Standard abbreviations
- ISO 4: Liebigs Ann.

Indexing
- CODEN: LACHDL
- ISSN: 0170-2041

Links
- Journal homepage;

= Liebigs Annalen =

Justus Liebig's Annalen der Chemie (often cited as Liebigs Annalen) was one of the oldest and historically most important journals in the field of organic chemistry worldwide. It was established in 1832 and edited by Justus von Liebig with Friedrich Wöhler and others until Liebig's death in 1873. The journal was originally titled Annalen der Pharmacie; its name was changed to Justus Liebig's Annalen der Chemie in 1874. In its first decades of publishing, the journal was both a periodical containing news of the chemical and pharmaceutical fields and a publisher of primary research. During this time, it was noted to contain rebuttals and criticism of the works it published, inserted by Justus von Liebig during his tenure as an editor. After 1874, changes were made to editorial policies, and the journal published only completed research; later on, in the 20th century, its focus was narrowed to only print articles on organic chemistry, though it had always placed emphasis on the field. The journal was especially influential in the mid-19th century, but by the post-World War II period was considered "no longer as preeminent as it once was".
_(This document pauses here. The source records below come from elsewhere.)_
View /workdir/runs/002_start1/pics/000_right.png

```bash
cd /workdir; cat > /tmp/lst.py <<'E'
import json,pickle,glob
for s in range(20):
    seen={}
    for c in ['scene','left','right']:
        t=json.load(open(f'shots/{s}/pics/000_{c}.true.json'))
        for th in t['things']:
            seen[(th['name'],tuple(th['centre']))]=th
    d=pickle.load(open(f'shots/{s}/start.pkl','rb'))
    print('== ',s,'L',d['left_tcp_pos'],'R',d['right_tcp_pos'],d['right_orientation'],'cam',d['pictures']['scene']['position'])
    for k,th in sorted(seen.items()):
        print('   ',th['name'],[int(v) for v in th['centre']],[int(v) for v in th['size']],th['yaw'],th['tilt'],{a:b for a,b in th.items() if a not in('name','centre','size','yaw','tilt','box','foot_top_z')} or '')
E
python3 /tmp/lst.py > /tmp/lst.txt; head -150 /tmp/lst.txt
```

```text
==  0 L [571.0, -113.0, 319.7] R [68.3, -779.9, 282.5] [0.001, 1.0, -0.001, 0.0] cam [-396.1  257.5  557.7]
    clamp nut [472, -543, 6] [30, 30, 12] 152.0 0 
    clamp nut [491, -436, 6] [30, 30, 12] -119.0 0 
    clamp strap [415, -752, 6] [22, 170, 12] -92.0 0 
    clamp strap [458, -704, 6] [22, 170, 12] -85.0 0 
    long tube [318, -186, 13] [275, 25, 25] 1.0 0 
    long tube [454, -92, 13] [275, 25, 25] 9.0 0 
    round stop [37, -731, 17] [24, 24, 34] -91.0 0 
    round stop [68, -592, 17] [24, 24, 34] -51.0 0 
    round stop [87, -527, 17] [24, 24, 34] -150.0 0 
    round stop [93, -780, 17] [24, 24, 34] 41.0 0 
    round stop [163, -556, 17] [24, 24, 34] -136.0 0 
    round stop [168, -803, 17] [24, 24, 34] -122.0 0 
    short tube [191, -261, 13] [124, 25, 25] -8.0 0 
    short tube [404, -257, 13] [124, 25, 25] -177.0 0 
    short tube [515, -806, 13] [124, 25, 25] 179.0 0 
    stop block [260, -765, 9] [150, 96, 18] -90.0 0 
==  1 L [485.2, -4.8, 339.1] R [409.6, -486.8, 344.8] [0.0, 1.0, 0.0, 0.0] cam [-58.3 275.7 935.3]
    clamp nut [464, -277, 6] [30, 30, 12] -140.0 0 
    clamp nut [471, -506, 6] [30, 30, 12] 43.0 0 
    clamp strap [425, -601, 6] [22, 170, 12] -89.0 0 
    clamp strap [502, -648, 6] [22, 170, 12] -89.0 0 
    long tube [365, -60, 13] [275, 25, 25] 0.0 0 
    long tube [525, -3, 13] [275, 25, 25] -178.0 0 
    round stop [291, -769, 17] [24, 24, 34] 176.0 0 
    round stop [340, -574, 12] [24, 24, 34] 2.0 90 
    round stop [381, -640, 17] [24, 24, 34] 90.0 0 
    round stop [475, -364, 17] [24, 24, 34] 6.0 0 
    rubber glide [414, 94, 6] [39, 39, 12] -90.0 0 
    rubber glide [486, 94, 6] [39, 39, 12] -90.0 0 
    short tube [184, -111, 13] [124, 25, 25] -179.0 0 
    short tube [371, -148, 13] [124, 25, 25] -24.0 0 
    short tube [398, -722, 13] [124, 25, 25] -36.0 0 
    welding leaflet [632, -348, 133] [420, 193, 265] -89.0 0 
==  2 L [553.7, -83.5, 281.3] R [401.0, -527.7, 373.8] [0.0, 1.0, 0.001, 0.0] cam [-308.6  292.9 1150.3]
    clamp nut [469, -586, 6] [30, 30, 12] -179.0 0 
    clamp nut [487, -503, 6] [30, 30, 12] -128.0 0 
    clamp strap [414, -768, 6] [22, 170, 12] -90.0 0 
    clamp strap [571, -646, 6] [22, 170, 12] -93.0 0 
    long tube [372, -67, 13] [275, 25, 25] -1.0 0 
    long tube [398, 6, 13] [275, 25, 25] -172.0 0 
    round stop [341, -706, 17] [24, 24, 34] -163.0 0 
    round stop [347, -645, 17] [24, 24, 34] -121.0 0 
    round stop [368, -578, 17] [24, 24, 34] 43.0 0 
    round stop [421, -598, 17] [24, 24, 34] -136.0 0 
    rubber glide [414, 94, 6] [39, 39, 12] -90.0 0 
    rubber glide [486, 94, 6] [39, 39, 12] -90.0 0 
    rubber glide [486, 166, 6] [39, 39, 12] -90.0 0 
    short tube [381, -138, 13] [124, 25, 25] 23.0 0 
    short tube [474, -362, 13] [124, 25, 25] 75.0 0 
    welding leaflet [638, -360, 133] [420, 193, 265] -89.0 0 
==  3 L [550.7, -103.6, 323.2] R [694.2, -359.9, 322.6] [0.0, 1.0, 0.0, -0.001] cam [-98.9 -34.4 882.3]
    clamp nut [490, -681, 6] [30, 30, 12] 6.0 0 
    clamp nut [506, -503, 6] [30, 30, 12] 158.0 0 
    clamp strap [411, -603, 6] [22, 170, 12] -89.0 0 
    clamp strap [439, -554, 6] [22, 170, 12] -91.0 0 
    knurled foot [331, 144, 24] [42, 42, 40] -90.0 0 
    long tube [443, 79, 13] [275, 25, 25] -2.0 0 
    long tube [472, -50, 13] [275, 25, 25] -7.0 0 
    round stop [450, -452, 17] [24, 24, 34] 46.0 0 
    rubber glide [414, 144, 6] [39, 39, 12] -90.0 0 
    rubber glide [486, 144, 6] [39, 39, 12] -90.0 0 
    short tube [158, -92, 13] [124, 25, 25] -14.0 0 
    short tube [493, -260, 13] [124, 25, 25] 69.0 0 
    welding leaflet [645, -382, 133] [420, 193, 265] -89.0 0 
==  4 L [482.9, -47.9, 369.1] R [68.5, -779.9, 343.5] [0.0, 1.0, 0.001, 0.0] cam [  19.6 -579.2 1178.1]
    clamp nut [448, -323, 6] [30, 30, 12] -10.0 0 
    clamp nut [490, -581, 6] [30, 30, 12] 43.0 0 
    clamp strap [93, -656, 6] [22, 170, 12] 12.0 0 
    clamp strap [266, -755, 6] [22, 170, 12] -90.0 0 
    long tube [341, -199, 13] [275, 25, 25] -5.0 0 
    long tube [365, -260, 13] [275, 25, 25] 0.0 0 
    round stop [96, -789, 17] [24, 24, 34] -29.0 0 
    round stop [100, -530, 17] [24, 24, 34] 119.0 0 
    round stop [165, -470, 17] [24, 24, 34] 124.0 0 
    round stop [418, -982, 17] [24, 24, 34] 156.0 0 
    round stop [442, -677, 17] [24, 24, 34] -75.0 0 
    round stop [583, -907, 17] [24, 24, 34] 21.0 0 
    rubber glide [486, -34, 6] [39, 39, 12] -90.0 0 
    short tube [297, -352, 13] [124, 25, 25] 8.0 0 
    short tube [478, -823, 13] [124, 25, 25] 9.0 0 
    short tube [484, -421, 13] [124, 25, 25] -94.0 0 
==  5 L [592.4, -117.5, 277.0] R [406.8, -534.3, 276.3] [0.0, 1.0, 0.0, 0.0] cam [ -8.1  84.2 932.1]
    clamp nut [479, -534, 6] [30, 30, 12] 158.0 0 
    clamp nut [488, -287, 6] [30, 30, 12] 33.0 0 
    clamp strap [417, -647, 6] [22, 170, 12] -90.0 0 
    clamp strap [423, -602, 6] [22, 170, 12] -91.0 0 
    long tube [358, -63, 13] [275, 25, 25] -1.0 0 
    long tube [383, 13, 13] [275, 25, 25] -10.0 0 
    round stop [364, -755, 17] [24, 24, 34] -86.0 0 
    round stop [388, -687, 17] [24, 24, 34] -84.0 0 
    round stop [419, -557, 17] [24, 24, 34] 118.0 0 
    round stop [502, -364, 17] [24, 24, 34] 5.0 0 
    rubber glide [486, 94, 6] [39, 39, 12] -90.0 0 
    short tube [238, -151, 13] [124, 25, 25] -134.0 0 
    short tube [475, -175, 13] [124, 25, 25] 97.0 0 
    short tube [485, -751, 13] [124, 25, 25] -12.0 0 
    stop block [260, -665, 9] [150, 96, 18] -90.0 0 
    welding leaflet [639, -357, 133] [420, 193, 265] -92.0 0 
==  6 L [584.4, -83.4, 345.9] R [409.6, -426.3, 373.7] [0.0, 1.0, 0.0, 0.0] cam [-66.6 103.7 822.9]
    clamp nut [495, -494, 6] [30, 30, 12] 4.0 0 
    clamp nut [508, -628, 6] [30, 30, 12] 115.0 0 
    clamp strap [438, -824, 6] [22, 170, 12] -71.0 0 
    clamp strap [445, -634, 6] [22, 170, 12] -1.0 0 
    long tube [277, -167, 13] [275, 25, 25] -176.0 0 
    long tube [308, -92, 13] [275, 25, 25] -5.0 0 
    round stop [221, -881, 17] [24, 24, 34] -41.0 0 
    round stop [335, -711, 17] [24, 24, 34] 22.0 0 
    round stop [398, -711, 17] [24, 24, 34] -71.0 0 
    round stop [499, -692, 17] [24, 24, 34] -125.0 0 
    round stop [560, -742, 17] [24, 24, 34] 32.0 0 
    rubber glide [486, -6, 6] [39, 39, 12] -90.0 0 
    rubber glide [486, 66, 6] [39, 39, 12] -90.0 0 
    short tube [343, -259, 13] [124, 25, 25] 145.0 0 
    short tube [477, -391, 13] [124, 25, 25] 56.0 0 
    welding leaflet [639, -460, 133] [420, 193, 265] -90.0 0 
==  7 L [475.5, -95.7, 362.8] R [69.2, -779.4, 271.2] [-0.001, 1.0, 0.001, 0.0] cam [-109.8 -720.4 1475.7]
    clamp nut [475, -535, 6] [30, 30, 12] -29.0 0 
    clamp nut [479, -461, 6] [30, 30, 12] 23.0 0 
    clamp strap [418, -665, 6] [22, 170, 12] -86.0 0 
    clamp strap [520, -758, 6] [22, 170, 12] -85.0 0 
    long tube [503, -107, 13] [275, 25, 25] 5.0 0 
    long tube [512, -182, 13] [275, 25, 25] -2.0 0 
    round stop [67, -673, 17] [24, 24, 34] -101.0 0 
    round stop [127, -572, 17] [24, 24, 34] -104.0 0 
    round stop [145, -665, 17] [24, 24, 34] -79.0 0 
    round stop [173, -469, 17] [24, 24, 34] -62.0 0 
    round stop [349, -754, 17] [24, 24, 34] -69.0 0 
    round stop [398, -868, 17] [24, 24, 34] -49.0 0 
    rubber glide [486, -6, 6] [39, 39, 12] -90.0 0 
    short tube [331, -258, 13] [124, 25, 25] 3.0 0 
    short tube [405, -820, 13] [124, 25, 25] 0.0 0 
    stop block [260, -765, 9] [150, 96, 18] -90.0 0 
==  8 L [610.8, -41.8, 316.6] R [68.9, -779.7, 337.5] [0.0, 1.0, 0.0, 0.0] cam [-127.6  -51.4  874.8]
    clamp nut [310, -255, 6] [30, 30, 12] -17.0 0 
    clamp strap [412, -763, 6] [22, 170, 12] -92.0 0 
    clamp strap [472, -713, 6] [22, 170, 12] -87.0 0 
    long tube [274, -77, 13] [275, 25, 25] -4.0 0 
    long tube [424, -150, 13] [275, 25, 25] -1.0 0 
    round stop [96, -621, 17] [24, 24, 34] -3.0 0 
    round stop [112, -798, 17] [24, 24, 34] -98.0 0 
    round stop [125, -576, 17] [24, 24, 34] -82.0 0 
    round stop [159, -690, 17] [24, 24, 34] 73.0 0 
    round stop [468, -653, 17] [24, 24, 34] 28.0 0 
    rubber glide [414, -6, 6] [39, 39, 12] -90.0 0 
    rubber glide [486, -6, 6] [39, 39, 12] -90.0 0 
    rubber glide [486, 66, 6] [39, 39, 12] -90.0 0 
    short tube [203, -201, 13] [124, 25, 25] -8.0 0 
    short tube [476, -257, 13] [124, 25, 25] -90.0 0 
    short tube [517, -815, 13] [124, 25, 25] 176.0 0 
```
The journal has undergone mergers and changes in name throughout its history, from its inception to changes made following Liebig's death and its eventual consolidation with other journals in the late 20th century. In 1997, the journal merged with Recueil des Travaux Chimiques des Pays-Bas to form Liebigs Annalen/Recueil, and in 1998, it was absorbed by European Journal of Organic Chemistry by merger of a number of other national European chemistry journals.

== Content ==
Many chemical syntheses and discoveries were published in Liebigs Annalen. Among these were Robert Bunsen and Gustav Kirchhoff's discovery of caesium and its later isolation by Carl Setterberg, Adolf Windaus' studies on the constitution of cholesterol and vitamins for which he was awarded the 1928 Nobel prize in Chemistry, and many of Georg Wittig's publications, including the preparation of phenyllithium.

Liebigs Annalen published news on advances in chemistry and pharmacy in addition to primary research, mainly during Justus von Liebig's time as editor. From 1839 to 1855, the journal published a summary report of the advances made in chemistry for the year. One example of a news item published in the Annalen was the discovery of ether as it is used in surgical anesthesia by Henry Jacob Bigelow, which Liebig had been informed of through a letter from Edward Everett. Lothar Meyer and Dmitri Mendeleev both published their versions of the periodic table in Liebigs Annalen in 1870 and 1871, respectively, though both had published elsewhere in the years prior to their separate printings of the "full periodic system" in the Annalen. By 1957, the content of Liebigs Annalen was entirely organic chemistry.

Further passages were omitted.